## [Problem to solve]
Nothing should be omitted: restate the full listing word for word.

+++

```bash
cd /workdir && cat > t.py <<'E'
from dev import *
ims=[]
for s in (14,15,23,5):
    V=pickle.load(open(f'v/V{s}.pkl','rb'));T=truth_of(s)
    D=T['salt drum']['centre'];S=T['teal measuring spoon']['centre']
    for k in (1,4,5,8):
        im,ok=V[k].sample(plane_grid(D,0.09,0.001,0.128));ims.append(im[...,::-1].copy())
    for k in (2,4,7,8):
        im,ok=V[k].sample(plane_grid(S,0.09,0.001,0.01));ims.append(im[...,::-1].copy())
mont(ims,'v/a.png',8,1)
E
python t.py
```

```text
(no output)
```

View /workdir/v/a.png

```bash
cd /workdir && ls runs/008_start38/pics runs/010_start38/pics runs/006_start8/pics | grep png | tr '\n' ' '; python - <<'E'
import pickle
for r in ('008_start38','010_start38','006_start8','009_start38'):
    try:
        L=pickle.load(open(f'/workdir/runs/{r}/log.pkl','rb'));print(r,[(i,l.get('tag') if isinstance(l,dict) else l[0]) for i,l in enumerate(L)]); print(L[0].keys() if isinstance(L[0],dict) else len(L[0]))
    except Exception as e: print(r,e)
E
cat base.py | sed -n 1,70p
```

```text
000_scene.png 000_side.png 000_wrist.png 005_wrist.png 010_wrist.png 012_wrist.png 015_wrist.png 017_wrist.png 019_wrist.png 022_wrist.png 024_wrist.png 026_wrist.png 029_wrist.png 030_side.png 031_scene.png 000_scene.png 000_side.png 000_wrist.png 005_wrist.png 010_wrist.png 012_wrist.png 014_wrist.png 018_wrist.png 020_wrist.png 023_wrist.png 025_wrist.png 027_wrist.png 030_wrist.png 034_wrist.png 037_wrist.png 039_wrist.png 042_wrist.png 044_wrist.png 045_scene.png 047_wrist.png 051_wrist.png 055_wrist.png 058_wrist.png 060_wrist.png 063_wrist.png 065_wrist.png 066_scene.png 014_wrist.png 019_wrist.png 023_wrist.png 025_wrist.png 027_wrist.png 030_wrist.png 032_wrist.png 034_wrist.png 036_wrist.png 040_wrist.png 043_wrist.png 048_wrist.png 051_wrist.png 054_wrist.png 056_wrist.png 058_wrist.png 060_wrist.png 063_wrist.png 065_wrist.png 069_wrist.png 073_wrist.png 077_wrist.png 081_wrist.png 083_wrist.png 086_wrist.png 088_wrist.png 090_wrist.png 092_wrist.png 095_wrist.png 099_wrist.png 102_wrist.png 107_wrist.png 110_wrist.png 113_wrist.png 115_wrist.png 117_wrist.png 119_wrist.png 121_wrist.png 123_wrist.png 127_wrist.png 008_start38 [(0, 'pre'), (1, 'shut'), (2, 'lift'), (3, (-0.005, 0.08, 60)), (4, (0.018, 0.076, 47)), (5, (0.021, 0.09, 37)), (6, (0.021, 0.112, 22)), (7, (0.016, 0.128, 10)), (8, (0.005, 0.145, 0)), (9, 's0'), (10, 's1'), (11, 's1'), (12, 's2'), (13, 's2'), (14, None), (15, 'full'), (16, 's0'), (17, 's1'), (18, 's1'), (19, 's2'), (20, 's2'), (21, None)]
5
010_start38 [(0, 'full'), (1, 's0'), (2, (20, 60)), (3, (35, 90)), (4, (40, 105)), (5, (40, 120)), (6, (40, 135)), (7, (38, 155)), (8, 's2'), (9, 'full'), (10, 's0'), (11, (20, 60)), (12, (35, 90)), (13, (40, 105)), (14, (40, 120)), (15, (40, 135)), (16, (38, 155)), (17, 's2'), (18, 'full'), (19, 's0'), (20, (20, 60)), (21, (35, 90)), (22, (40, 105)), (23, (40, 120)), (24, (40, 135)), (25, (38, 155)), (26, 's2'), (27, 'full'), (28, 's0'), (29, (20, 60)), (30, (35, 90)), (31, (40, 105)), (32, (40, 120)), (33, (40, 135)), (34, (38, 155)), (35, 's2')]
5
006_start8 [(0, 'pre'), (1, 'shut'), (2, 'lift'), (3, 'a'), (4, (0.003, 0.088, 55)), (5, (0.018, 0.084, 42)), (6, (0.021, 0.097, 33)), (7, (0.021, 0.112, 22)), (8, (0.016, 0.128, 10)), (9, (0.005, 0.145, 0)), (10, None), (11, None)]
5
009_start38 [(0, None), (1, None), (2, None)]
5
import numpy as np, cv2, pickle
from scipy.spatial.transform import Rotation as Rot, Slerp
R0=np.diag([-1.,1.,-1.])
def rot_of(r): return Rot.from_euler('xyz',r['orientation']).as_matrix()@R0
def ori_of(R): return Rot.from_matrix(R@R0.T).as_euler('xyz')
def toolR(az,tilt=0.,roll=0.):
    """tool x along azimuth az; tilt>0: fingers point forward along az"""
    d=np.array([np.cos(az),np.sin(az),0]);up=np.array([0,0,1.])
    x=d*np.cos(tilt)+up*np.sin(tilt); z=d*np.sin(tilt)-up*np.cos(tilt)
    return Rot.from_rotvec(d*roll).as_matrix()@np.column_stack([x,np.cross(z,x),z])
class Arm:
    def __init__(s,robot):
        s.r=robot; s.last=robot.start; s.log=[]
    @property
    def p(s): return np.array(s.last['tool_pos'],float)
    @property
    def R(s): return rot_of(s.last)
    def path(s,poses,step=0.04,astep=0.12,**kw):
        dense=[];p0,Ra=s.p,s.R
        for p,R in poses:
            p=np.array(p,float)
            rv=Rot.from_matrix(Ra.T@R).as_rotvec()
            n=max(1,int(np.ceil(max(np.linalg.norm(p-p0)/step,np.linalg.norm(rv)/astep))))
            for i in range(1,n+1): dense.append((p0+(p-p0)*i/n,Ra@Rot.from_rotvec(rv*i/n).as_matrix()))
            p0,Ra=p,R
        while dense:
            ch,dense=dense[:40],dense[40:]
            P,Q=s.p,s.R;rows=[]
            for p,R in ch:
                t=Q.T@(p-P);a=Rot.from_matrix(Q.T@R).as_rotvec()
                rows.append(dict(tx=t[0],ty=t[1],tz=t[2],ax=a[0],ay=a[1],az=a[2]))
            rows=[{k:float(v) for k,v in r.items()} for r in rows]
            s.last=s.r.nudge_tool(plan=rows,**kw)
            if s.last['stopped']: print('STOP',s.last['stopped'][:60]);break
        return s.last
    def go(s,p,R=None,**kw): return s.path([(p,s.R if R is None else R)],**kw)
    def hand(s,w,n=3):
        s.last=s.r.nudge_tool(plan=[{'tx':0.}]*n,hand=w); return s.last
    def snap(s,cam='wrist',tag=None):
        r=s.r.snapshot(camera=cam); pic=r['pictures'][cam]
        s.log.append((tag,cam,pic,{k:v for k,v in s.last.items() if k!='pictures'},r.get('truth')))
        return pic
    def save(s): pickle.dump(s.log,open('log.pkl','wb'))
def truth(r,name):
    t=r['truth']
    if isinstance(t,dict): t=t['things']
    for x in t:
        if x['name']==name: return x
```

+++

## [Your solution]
```bash
cd /workdir && cat > t.py <<'E'
from dev import *
ims=[]
for s in (14,15,23,5):
    V=pickle.load(open(f'v/V{s}.pkl','rb'));T=truth_of(s)
    D=T['salt drum']['centre'];S=T['teal measuring spoon']['centre']
    for k in (1,4,5,8):
        im,ok=V[k].sample(plane_grid(D,0.09,0.001,0.128));ims.append(im[...,::-1].copy())
    for k in (2,4,7,8):
        im,ok=V[k].sample(plane_grid(S,0.09,0.001,0.01));ims.append(im[...,::-1].copy())
mont(ims,'v/a.png',8,1)
E
python t.py
```

```text
(no output)
```

View /workdir/v/a.png

```bash
cd /workdir && ls runs/008_start38/pics runs/010_start38/pics runs/006_start8/pics | grep png | tr '\n' ' '; python - <<'E'
import pickle
for r in ('008_start38','010_start38','006_start8','009_start38'):
    try:
        L=pickle.load(open(f'/workdir/runs/{r}/log.pkl','rb'));print(r,[(i,l.get('tag') if isinstance(l,dict) else l[0]) for i,l in enumerate(L)]); print(L[0].keys() if isinstance(L[0],dict) else len(L[0]))
    except Exception as e: print(r,e)
E
cat base.py | sed -n 1,70p
```

```text
000_scene.png 000_side.png 000_wrist.png 005_wrist.png 010_wrist.png 012_wrist.png 015_wrist.png 017_wrist.png 019_wrist.png 022_wrist.png 024_wrist.png 026_wrist.png 029_wrist.png 030_side.png 031_scene.png 000_scene.png 000_side.png 000_wrist.png 005_wrist.png 010_wrist.png 012_wrist.png 014_wrist.png 018_wrist.png 020_wrist.png 023_wrist.png 025_wrist.png 027_wrist.png 030_wrist.png 034_wrist.png 037_wrist.png 039_wrist.png 042_wrist.png 044_wrist.png 045_scene.png 047_wrist.png 051_wrist.png 055_wrist.png 058_wrist.png 060_wrist.png 063_wrist.png 065_wrist.png 066_scene.png 014_wrist.png 019_wrist.png 023_wrist.png 025_wrist.png 027_wrist.png 030_wrist.png 032_wrist.png 034_wrist.png 036_wrist.png 040_wrist.png 043_wrist.png 048_wrist.png 051_wrist.png 054_wrist.png 056_wrist.png 058_wrist.png 060_wrist.png 063_wrist.png 065_wrist.png 069_wrist.png 073_wrist.png 077_wrist.png 081_wrist.png 083_wrist.png 086_wrist.png 088_wrist.png 090_wrist.png 092_wrist.png 095_wrist.png 099_wrist.png 102_wrist.png 107_wrist.png 110_wrist.png 113_wrist.png 115_wrist.png 117_wrist.png 119_wrist.png 121_wrist.png 123_wrist.png 127_wrist.png 008_start38 [(0, 'pre'), (1, 'shut'), (2, 'lift'), (3, (-0.005, 0.08, 60)), (4, (0.018, 0.076, 47)), (5, (0.021, 0.09, 37)), (6, (0.021, 0.112, 22)), (7, (0.016, 0.128, 10)), (8, (0.005, 0.145, 0)), (9, 's0'), (10, 's1'), (11, 's1'), (12, 's2'), (13, 's2'), (14, None), (15, 'full'), (16, 's0'), (17, 's1'), (18, 's1'), (19, 's2'), (20, 's2'), (21, None)]
5
010_start38 [(0, 'full'), (1, 's0'), (2, (20, 60)), (3, (35, 90)), (4, (40, 105)), (5, (40, 120)), (6, (40, 135)), (7, (38, 155)), (8, 's2'), (9, 'full'), (10, 's0'), (11, (20, 60)), (12, (35, 90)), (13, (40, 105)), (14, (40, 120)), (15, (40, 135)), (16, (38, 155)), (17, 's2'), (18, 'full'), (19, 's0'), (20, (20, 60)), (21, (35, 90)), (22, (40, 105)), (23, (40, 120)), (24, (40, 135)), (25, (38, 155)), (26, 's2'), (27, 'full'), (28, 's0'), (29, (20, 60)), (30, (35, 90)), (31, (40, 105)), (32, (40, 120)), (33, (40, 135)), (34, (38, 155)), (35, 's2')]
5
006_start8 [(0, 'pre'), (1, 'shut'), (2, 'lift'), (3, 'a'), (4, (0.003, 0.088, 55)), (5, (0.018, 0.084, 42)), (6, (0.021, 0.097, 33)), (7, (0.021, 0.112, 22)), (8, (0.016, 0.128, 10)), (9, (0.005, 0.145, 0)), (10, None), (11, None)]
5
009_start38 [(0, None), (1, None), (2, None)]
5
import numpy as np, cv2, pickle
from scipy.spatial.transform import Rotation as Rot, Slerp
R0=np.diag([-1.,1.,-1.])
def rot_of(r): return Rot.from_euler('xyz',r['orientation']).as_matrix()@R0
def ori_of(R): return Rot.from_matrix(R@R0.T).as_euler('xyz')
def toolR(az,tilt=0.,roll=0.):
    """tool x along azimuth az; tilt>0: fingers point forward along az"""
    d=np.array([np.cos(az),np.sin(az),0]);up=np.array([0,0,1.])
    x=d*np.cos(tilt)+up*np.sin(tilt); z=d*np.sin(tilt)-up*np.cos(tilt)
    return Rot.from_rotvec(d*roll).as_matrix()@np.column_stack([x,np.cross(z,x),z])
class Arm:
    def __init__(s,robot):
        s.r=robot; s.last=robot.start; s.log=[]
    @property
    def p(s): return np.array(s.last['tool_pos'],float)
    @property
    def R(s): return rot_of(s.last)
    def path(s,poses,step=0.04,astep=0.12,**kw):
        dense=[];p0,Ra=s.p,s.R
        for p,R in poses:
            p=np.array(p,float)
            rv=Rot.from_matrix(Ra.T@R).as_rotvec()
            n=max(1,int(np.ceil(max(np.linalg.norm(p-p0)/step,np.linalg.norm(rv)/astep))))
            for i in range(1,n+1): dense.append((p0+(p-p0)*i/n,Ra@Rot.from_rotvec(rv*i/n).as_matrix()))
            p0,Ra=p,R
        while dense:
            ch,dense=dense[:40],dense[40:]
            P,Q=s.p,s.R;rows=[]
            for p,R in ch:
                t=Q.T@(p-P);a=Rot.from_matrix(Q.T@R).as_rotvec()
                rows.append(dict(tx=t[0],ty=t[1],tz=t[2],ax=a[0],ay=a[1],az=a[2]))
            rows=[{k:float(v) for k,v in r.items()} for r in rows]
            s.last=s.r.nudge_tool(plan=rows,**kw)
            if s.last['stopped']: print('STOP',s.last['stopped'][:60]);break
        return s.last
    def go(s,p,R=None,**kw): return s.path([(p,s.R if R is None else R)],**kw)
    def hand(s,w,n=3):
        s.last=s.r.nudge_tool(plan=[{'tx':0.}]*n,hand=w); return s.last
    def snap(s,cam='wrist',tag=None):
        r=s.r.snapshot(camera=cam); pic=r['pictures'][cam]
        s.log.append((tag,cam,pic,{k:v for k,v in s.last.items() if k!='pictures'},r.get('truth')))
        return pic
    def save(s): pickle.dump(s.log,open('log.pkl','wb'))
def truth(r,name):
    t=r['truth']
    if isinstance(t,dict): t=t['things']
    for x in t:
        if x['name']==name: return x
```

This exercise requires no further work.